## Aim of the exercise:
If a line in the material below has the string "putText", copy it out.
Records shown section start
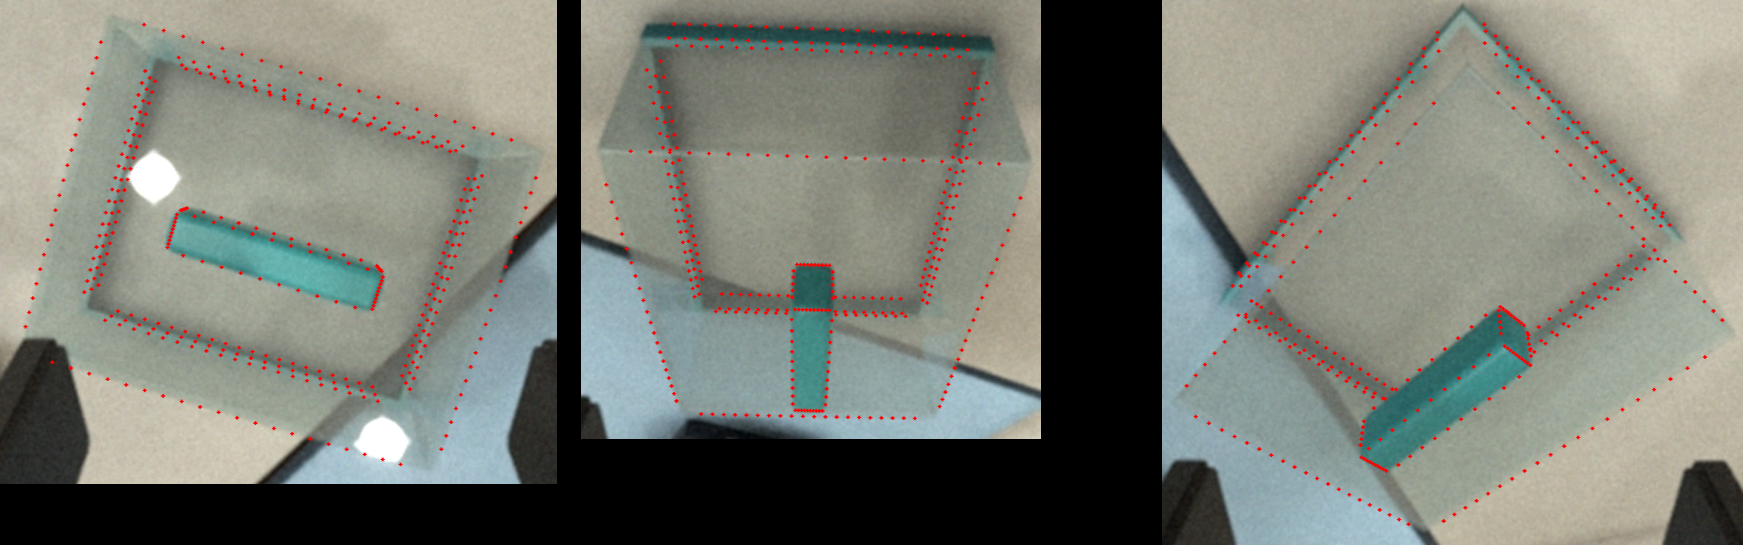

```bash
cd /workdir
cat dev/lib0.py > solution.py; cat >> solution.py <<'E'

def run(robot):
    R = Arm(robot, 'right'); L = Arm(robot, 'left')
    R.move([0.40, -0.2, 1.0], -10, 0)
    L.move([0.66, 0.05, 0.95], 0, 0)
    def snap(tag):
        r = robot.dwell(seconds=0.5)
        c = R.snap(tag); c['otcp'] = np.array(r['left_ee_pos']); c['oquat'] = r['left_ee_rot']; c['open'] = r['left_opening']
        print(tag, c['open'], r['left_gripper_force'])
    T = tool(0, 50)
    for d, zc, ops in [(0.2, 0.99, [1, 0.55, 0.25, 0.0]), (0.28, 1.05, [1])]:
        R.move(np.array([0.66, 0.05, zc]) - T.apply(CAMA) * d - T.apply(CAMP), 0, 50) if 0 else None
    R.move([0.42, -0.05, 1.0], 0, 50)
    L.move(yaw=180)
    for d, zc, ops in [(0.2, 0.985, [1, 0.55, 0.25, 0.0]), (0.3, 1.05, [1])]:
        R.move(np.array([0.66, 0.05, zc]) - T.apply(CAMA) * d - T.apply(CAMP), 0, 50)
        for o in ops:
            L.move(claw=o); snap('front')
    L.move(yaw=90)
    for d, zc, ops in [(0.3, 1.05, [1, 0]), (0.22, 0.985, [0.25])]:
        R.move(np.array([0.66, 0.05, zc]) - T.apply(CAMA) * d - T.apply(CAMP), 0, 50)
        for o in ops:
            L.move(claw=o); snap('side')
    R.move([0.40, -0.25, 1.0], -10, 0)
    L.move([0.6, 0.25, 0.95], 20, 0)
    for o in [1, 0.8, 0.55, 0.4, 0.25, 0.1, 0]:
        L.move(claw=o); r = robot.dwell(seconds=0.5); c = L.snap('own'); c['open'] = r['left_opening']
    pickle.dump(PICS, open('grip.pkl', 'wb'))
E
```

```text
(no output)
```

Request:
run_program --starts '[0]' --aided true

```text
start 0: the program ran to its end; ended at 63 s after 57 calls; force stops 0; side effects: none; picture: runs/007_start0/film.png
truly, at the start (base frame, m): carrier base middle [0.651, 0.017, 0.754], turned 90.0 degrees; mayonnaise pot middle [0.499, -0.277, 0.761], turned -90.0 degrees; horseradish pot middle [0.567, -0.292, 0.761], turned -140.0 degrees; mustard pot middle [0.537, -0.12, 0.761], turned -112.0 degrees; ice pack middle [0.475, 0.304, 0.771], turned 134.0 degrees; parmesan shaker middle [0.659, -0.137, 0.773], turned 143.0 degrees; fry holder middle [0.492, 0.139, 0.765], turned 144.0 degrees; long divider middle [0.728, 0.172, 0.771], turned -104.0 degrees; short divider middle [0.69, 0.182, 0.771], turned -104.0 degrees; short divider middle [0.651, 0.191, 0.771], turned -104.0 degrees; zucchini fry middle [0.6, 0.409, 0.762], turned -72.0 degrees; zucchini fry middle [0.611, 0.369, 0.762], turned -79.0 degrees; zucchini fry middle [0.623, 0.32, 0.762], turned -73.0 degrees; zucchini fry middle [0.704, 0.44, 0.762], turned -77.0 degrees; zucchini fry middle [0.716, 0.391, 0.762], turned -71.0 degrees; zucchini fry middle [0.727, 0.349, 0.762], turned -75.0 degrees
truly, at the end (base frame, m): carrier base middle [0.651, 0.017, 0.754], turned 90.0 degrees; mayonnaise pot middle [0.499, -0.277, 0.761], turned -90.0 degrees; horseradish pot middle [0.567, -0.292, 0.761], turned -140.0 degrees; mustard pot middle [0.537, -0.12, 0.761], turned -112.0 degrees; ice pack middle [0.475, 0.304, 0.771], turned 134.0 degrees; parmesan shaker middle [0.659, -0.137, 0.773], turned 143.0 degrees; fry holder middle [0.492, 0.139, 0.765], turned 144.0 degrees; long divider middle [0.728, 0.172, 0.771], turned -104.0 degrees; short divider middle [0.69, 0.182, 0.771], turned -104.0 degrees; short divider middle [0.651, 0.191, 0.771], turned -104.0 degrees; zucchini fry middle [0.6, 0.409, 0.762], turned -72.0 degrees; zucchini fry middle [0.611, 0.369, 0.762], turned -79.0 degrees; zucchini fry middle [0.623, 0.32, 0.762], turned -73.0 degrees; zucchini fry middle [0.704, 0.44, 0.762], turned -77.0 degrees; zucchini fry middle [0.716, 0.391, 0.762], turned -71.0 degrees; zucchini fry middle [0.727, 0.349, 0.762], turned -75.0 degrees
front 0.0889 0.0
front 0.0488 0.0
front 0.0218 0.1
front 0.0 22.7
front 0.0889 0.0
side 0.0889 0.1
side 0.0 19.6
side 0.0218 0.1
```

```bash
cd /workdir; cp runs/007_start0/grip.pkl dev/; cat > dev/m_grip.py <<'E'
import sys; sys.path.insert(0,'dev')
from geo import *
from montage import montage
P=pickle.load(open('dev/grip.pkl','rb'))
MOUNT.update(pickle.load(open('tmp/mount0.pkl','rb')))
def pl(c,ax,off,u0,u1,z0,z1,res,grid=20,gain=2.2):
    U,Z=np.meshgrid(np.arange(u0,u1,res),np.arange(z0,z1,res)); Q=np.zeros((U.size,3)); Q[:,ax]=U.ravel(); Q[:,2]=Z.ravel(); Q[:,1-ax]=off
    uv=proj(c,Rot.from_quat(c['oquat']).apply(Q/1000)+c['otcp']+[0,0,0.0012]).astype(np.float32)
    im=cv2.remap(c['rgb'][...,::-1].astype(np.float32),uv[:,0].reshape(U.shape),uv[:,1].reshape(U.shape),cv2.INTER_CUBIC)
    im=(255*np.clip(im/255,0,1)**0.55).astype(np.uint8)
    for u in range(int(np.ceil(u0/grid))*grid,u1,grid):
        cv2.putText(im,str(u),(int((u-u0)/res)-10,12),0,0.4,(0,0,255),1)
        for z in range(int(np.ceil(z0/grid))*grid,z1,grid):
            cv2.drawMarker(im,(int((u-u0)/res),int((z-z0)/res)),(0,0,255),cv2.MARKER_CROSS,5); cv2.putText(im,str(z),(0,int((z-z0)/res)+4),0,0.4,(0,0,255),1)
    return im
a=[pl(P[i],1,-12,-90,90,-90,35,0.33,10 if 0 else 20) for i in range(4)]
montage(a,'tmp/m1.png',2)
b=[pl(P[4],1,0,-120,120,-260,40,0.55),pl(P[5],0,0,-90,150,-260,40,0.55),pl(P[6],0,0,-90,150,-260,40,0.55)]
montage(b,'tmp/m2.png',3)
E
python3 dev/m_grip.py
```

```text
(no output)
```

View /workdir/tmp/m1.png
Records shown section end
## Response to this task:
        cv2.putText(im,str(u),(int((u-u0)/res)-10,12),0,0.4,(0,0,255),1)
            cv2.drawMarker(im,(int((u-u0)/res),int((z-z0)/res)),(0,0,255),cv2.MARKER_CROSS,5); cv2.putText(im,str(z),(0,int((z-z0)/res)+4),0,0.4,(0,0,255),1)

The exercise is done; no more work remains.